Don’t wait for a new membership software implementation to do data clean-up. Your entire organization – from the IT department to the business users – should help to keep data clean year-round.
Schedule regular duplicate data reviews and cleanses. Fixing a couple of duplicates here and there or normalizing the title field on a few records regularly is much less daunting than fixing thousands every other year. This approach also keeps your data clean versus letting it get messy between cleanings.
Also, every time you do a duplicate review or cleanse, be sure to review how duplicates got through or how a normalization event was skipped. See if you have an opportunity to add in a new safeguard or automated process to prevent that kind of event from happening again in the future.

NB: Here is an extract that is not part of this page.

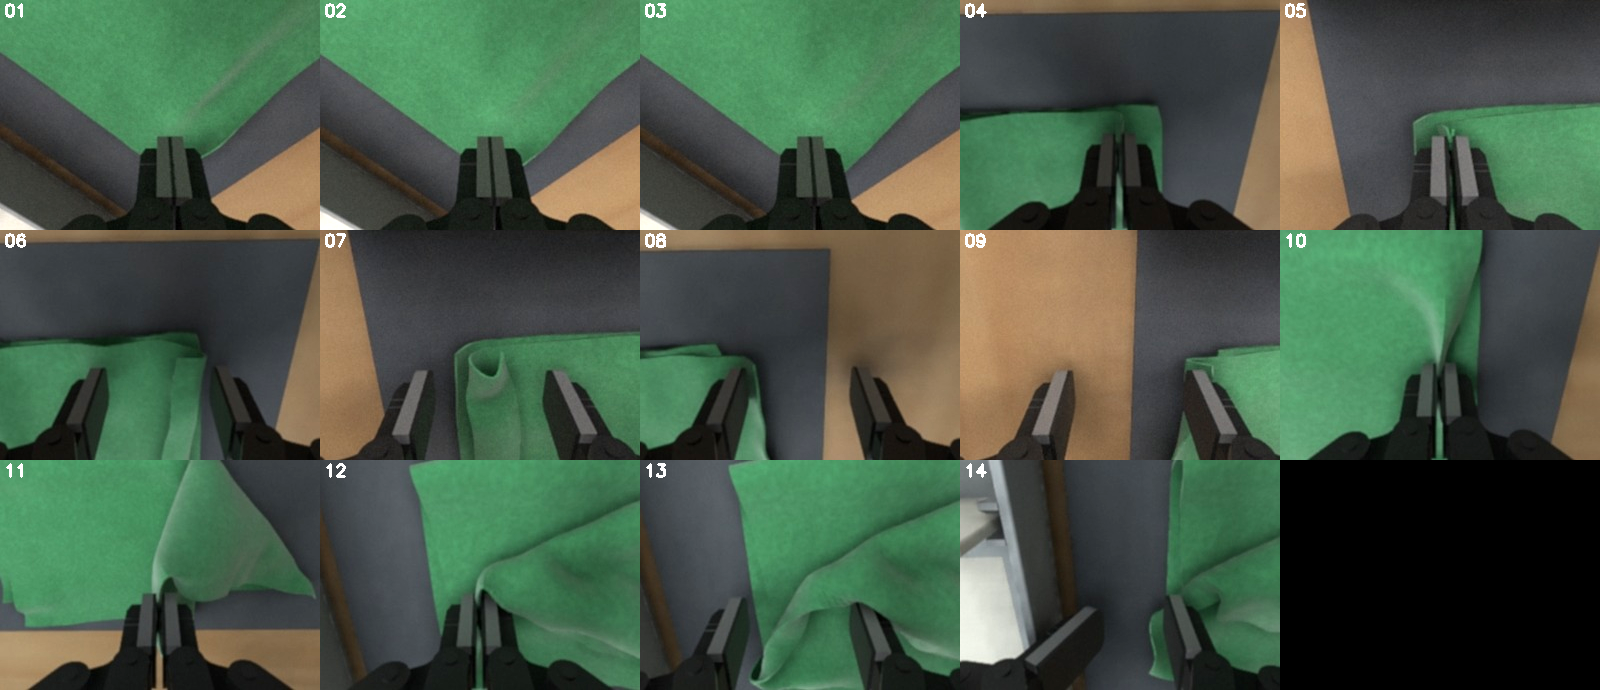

Remember, bad data has long-reaching ramifications. It can affect the simplest thing like the greeting on an email, to more complex things like retention and join rates. Prevent bad data from getting into your system by working with your users and showing them how you share their concern about working with bad data; however, be sure to insist that they follow specific guidelines for inputting data into the system so that their data is clean and accurate.
Then, work with your organization to use your system’s tools to keep bad data out. Put in checks to prevent duplicates from being entered and saved, use processes to suggest changes during data entry to enforce normalization, and while regularly cleansing your data, review the errors that have made it past automated gatekeepers so you can enhance those processes and prevent bad data from getting into the database in the first place.